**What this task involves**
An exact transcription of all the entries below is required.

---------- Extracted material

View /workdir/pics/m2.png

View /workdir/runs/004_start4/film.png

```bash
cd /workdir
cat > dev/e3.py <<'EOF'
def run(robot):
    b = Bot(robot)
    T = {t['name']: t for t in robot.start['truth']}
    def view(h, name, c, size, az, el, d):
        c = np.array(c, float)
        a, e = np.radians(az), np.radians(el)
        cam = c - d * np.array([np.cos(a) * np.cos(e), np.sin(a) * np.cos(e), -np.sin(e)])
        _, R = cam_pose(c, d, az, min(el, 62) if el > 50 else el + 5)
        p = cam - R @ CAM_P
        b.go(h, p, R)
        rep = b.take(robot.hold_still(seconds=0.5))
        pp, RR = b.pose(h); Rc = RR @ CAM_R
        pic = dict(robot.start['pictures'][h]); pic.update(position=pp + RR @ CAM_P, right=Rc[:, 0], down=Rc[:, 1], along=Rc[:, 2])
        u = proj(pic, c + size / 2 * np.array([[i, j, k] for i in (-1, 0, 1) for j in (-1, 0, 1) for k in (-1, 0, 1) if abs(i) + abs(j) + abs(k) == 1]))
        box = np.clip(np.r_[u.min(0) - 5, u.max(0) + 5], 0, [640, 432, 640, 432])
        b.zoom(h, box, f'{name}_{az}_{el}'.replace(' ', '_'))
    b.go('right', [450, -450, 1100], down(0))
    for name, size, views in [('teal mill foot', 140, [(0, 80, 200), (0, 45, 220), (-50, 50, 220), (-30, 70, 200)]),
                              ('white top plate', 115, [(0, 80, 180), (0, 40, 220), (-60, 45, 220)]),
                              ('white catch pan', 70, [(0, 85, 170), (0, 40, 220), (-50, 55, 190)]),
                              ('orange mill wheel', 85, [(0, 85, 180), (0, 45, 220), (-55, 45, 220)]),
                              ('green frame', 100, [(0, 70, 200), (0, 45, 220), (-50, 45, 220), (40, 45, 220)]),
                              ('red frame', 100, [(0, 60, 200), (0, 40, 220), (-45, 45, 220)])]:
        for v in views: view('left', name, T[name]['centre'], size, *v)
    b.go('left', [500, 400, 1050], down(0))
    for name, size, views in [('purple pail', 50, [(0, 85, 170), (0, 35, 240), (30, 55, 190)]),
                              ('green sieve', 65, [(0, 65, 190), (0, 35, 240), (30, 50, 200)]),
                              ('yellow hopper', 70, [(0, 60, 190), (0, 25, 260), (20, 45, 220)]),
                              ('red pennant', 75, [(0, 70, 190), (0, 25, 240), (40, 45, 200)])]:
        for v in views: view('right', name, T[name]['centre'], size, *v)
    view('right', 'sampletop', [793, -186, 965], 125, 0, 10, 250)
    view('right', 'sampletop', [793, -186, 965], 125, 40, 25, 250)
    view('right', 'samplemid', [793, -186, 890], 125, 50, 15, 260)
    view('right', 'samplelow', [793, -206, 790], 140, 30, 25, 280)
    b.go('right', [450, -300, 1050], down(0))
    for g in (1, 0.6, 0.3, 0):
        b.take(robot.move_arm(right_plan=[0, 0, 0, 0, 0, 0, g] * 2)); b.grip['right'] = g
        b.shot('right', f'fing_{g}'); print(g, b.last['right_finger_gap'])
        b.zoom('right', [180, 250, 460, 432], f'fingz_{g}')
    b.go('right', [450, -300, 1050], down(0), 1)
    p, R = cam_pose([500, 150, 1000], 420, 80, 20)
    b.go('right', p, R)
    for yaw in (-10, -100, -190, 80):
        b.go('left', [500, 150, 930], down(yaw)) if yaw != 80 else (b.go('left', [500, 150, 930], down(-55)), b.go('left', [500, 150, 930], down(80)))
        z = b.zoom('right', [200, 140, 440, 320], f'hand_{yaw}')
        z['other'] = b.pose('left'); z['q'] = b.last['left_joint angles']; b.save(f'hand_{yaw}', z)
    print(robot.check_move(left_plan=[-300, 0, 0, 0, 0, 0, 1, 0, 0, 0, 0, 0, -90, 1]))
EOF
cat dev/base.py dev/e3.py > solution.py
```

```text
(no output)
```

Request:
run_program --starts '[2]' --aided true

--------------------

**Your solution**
View /workdir/pics/m2.png

View /workdir/runs/004_start4/film.png

```bash
cd /workdir
cat > dev/e3.py <<'EOF'
def run(robot):
    b = Bot(robot)
    T = {t['name']: t for t in robot.start['truth']}
    def view(h, name, c, size, az, el, d):
        c = np.array(c, float)
        a, e = np.radians(az), np.radians(el)
        cam = c - d * np.array([np.cos(a) * np.cos(e), np.sin(a) * np.cos(e), -np.sin(e)])
        _, R = cam_pose(c, d, az, min(el, 62) if el > 50 else el + 5)
        p = cam - R @ CAM_P
        b.go(h, p, R)
        rep = b.take(robot.hold_still(seconds=0.5))
        pp, RR = b.pose(h); Rc = RR @ CAM_R
        pic = dict(robot.start['pictures'][h]); pic.update(position=pp + RR @ CAM_P, right=Rc[:, 0], down=Rc[:, 1], along=Rc[:, 2])
        u = proj(pic, c + size / 2 * np.array([[i, j, k] for i in (-1, 0, 1) for j in (-1, 0, 1) for k in (-1, 0, 1) if abs(i) + abs(j) + abs(k) == 1]))
        box = np.clip(np.r_[u.min(0) - 5, u.max(0) + 5], 0, [640, 432, 640, 432])
        b.zoom(h, box, f'{name}_{az}_{el}'.replace(' ', '_'))
    b.go('right', [450, -450, 1100], down(0))
    for name, size, views in [('teal mill foot', 140, [(0, 80, 200), (0, 45, 220), (-50, 50, 220), (-30, 70, 200)]),
                              ('white top plate', 115, [(0, 80, 180), (0, 40, 220), (-60, 45, 220)]),
                              ('white catch pan', 70, [(0, 85, 170), (0, 40, 220), (-50, 55, 190)]),
                              ('orange mill wheel', 85, [(0, 85, 180), (0, 45, 220), (-55, 45, 220)]),
                              ('green frame', 100, [(0, 70, 200), (0, 45, 220), (-50, 45, 220), (40, 45, 220)]),
                              ('red frame', 100, [(0, 60, 200), (0, 40, 220), (-45, 45, 220)])]:
        for v in views: view('left', name, T[name]['centre'], size, *v)
    b.go('left', [500, 400, 1050], down(0))
    for name, size, views in [('purple pail', 50, [(0, 85, 170), (0, 35, 240), (30, 55, 190)]),
                              ('green sieve', 65, [(0, 65, 190), (0, 35, 240), (30, 50, 200)]),
                              ('yellow hopper', 70, [(0, 60, 190), (0, 25, 260), (20, 45, 220)]),
                              ('red pennant', 75, [(0, 70, 190), (0, 25, 240), (40, 45, 200)])]:
        for v in views: view('right', name, T[name]['centre'], size, *v)
    view('right', 'sampletop', [793, -186, 965], 125, 0, 10, 250)
    view('right', 'sampletop', [793, -186, 965], 125, 40, 25, 250)
    view('right', 'samplemid', [793, -186, 890], 125, 50, 15, 260)
    view('right', 'samplelow', [793, -206, 790], 140, 30, 25, 280)
    b.go('right', [450, -300, 1050], down(0))
    for g in (1, 0.6, 0.3, 0):
        b.take(robot.move_arm(right_plan=[0, 0, 0, 0, 0, 0, g] * 2)); b.grip['right'] = g
        b.shot('right', f'fing_{g}'); print(g, b.last['right_finger_gap'])
        b.zoom('right', [180, 250, 460, 432], f'fingz_{g}')
    b.go('right', [450, -300, 1050], down(0), 1)
    p, R = cam_pose([500, 150, 1000], 420, 80, 20)
    b.go('right', p, R)
    for yaw in (-10, -100, -190, 80):
        b.go('left', [500, 150, 930], down(yaw)) if yaw != 80 else (b.go('left', [500, 150, 930], down(-55)), b.go('left', [500, 150, 930], down(80)))
        z = b.zoom('right', [200, 140, 440, 320], f'hand_{yaw}')
        z['other'] = b.pose('left'); z['q'] = b.last['left_joint angles']; b.save(f'hand_{yaw}', z)
    print(robot.check_move(left_plan=[-300, 0, 0, 0, 0, 0, 1, 0, 0, 0, 0, 0, -90, 1]))
EOF
cat dev/base.py dev/e3.py > solution.py
```

```text
(no output)
```

Request:
run_program --starts '[2]' --aided true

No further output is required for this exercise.